A Napoli per la questione Bagnoli, il presidente Renzi
(prima volta di un Presidente del Consiglio) ha visitato Nisida. Una visita
inattesa: breve, un’oretta e mezza circa, e, nello stesso tempo, ricca: il premier non si
è limitato a stringere mani, prestarsi a varie foto, fare una serie di battute
divertenti, ma ha voluto assumere impegni importanti per lo sforzo di
risocializzazione che l’IPM svolge.
Tra le tante scene
che mi resteranno di questo giorno (ogni visita istituzionale sedimenta memorie
che fanno parte anch’esse di una sorta di album della storia della nostra repubblica),
comincio, mentre l’elicottero lascia il campo sportivo dell’isola, a scegliere
quella che mi sembra centrale.
Di fronte al grande aquilone che racchiude i nomi di
tanti morti ammazzati, un ragazzo, su invito del direttore, racconta come, all’interno
di un progetto in atto a Nisida da molti anni, ha incontrato la moglie dell’uomo
che ha ucciso. Un incontro forte, che lo ha scosso profondamente: perché la
signora non ha “alzato un muro” (“per me sarebbe stato più semplice”), ma ha
detto come, se lui cambierà vita, la morte del marito non sarà avvenuta invano.

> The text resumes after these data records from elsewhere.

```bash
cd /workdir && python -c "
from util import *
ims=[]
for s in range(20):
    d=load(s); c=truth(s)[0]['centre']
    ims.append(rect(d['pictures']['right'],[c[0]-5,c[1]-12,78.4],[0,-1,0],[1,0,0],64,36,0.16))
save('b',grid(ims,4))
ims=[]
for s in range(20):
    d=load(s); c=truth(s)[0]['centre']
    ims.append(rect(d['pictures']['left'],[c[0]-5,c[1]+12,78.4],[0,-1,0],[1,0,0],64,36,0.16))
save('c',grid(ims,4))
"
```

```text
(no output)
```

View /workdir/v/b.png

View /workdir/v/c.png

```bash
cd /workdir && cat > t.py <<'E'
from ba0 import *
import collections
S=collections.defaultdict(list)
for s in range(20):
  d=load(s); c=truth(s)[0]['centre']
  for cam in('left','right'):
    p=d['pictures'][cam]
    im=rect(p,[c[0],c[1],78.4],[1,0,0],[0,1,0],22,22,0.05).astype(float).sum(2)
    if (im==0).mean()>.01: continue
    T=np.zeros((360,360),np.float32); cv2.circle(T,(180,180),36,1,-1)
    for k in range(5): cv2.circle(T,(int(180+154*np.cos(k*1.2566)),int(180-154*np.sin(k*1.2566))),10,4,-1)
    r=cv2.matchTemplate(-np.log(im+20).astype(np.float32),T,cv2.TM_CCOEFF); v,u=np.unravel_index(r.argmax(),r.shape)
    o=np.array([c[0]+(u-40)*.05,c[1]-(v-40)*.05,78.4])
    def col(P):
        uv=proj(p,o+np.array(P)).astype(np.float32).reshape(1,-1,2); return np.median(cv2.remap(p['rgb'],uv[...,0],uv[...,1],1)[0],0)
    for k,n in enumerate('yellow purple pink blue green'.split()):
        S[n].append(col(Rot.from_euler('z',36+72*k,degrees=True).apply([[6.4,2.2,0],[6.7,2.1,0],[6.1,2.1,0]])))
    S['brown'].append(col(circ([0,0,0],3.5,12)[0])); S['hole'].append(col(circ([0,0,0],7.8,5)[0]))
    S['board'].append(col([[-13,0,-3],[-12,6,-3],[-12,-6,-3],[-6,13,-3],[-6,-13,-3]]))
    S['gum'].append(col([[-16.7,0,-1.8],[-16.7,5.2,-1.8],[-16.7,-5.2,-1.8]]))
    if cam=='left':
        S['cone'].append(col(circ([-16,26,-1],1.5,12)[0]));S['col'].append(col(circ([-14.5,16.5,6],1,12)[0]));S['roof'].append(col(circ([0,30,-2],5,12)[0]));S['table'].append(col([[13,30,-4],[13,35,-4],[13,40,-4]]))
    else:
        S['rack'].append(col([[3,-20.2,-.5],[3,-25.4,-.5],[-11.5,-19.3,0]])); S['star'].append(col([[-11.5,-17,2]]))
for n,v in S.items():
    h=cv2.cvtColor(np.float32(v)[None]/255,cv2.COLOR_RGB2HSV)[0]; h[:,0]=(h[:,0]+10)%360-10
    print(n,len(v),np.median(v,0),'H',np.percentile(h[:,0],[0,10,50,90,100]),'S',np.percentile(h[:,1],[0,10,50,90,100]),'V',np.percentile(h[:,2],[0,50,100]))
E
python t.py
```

Il premier ha ascoltato in silenzio, battendo più
volte la mano sulla spalla del ragazzo, mentre sul suo volto traspariva un’emozione
reale, una di quelle che fanno tacere.
È stato il direttore a suggellare il momento
aggiungendo qualche frase sull’importanza della restituzione, che (riprendo a parole mie), superandone gli aspetti
meramente aridi, dà alla pena un senso forte di ricostruzione sociale: l’unico davvero vincente.